そこで、神功皇后は伊野の里にそびえて高い神路山を
天照大神の天降る聖地として祭ったため、
熊襲をはじめ新羅・高麗・百済の三韓の討伐を遂げることができました。
仲哀天皇が登った高岳が伊野の里にあり、
斎野(いつきの)が転じて伊野となり、
はるかのちの世に猪野村となったといいます。
この海妻甘蔵と貝原益軒のお話は、全く別々の由来を述べていますが、
これは、どちらもこの宮で起こった事としていいのではないでしょうか。

そうすると、アマテラスは合計三回、
この地に祀られたことになります。
神宮皇后が神託を得て、ここに天照大御神をお祭りした。(一回目)という事になります。
それから、足利時代、京都で祀られていた天照大御神は
豊丹生(ぶにゅう)氏と共に、英彦山を経由して、この伊野へ。(二回目)
秀吉の頃に、略奪を恐れて宝満山のふもとに隠されたが、
盗まれて、大分県のゆすはら八幡宮へ。
そうして、再びこの地に戻って来られた。(三回目)
この三回ともアマテラスのお告げによって祀られました。
よほど、天照大御神はこの地を愛していたのでしょうね。
まるで、元伊勢のお話のようです。
ネットで検索して、このブログにたどり着き、なるほど、こんな由緒があったのか~っと感動しました。
ありがとうございました^^
またしても、引用させていただきました。
いつも、ありがとうございます。
「地図でつなぐ聖地の旅 筑後国一宮「高良大社」その17」です。英彦山と遠見岳のラインについてです。

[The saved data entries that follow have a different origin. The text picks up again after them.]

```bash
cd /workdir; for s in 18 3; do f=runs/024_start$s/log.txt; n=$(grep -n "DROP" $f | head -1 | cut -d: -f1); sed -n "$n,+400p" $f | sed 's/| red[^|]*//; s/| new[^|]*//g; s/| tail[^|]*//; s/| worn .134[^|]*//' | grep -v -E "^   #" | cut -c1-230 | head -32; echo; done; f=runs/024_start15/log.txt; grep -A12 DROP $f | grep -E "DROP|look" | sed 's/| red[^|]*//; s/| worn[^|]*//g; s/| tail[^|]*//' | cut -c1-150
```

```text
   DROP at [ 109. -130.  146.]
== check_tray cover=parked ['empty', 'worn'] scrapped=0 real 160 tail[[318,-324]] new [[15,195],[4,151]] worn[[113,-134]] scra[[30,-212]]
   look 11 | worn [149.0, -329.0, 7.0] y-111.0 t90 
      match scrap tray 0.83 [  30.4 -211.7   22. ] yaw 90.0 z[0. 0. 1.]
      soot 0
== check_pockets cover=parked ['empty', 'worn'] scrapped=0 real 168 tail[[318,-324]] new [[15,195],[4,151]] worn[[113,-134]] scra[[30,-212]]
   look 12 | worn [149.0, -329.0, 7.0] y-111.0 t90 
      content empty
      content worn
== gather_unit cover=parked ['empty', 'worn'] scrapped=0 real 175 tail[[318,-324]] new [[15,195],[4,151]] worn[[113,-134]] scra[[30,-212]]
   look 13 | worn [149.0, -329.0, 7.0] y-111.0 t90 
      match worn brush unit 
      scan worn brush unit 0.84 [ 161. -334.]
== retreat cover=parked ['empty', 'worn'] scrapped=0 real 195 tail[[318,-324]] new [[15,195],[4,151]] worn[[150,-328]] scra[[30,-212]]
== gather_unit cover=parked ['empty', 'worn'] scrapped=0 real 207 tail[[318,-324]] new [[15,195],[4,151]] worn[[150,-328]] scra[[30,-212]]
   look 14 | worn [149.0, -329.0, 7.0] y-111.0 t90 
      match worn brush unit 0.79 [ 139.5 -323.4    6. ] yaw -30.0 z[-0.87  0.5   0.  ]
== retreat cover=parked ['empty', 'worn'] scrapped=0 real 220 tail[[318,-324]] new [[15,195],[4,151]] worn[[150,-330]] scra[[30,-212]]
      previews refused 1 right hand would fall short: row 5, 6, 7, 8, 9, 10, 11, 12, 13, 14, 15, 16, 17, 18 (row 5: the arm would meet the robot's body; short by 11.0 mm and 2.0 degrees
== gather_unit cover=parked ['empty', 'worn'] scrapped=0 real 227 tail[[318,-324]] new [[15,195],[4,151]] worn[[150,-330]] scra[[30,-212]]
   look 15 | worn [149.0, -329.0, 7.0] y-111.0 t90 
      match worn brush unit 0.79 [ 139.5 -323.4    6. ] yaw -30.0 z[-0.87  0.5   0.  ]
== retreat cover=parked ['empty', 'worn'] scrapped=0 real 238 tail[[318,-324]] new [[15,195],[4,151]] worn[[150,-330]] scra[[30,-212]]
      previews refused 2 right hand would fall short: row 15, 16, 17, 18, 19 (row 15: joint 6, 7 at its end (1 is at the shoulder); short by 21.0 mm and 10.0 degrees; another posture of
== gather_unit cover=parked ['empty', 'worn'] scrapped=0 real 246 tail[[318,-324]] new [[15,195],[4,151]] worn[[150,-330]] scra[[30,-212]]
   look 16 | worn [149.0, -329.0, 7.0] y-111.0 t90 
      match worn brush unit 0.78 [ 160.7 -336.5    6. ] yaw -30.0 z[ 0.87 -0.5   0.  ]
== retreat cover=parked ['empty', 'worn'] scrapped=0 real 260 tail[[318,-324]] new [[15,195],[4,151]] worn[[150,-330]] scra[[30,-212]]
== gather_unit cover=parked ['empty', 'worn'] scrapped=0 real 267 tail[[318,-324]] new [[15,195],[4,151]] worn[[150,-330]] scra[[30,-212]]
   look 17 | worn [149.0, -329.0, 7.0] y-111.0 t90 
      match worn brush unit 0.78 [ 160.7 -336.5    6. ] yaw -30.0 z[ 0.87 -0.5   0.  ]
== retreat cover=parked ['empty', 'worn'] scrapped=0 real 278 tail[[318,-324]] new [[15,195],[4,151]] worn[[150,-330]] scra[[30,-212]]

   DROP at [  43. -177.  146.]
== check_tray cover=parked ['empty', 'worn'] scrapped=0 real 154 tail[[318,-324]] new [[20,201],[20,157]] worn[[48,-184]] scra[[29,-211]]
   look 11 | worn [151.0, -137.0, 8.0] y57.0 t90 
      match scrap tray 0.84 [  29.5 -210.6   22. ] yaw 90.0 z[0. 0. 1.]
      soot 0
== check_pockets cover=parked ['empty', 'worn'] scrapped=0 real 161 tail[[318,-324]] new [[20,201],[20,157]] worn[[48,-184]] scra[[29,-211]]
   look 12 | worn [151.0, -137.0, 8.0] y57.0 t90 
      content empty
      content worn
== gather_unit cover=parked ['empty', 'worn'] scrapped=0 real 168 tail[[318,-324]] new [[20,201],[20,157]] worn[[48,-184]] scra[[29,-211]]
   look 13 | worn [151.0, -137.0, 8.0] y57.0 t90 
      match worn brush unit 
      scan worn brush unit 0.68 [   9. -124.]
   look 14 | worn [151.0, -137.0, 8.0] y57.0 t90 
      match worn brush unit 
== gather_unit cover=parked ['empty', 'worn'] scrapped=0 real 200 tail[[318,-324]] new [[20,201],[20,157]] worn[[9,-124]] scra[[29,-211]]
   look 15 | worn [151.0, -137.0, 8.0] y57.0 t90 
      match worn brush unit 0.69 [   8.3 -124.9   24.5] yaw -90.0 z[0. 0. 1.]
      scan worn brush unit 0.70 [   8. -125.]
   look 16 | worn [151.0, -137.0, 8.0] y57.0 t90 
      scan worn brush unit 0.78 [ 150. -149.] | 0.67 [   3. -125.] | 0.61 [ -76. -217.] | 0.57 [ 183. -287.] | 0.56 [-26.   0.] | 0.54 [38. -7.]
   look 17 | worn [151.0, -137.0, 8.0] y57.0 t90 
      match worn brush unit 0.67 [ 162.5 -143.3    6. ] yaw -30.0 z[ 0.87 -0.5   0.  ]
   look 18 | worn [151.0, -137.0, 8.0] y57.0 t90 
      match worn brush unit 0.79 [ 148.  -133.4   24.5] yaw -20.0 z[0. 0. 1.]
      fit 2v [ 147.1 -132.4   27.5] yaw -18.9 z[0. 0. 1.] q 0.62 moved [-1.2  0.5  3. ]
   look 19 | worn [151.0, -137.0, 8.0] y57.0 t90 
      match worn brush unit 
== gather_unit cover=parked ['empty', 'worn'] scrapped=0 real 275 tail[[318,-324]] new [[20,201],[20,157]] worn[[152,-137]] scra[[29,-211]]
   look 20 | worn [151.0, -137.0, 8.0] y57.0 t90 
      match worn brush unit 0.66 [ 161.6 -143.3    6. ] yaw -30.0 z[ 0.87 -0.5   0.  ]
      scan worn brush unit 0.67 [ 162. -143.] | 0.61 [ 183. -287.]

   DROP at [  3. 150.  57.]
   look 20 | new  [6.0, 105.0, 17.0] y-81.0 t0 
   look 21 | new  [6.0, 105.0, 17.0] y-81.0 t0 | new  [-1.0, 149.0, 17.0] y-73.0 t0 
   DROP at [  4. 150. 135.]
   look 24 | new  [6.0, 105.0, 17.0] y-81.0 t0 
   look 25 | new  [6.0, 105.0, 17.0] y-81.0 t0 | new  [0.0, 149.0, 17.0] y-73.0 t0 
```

「その18」では、遠見岳と櫛田神社(博多・野芥)のラインについて書いてあります。
どう解釈していいのか、わからないのですけど…
お暇な時にチラッと見てやってくださいね!
一緒に登った方が、頂上は成形してピラミッドになっていると言われていましたが、本当かどうかは分かりません。
天照皇太神宮は江戸時代に現在地に遷座しています。元宮は麓のバスセンター近くの民家の間です。それでも、境内整地中に鏡が出たということなので、既に祭祀が行われていたと思われます。
鏡は宗像の人が持っていったそうです。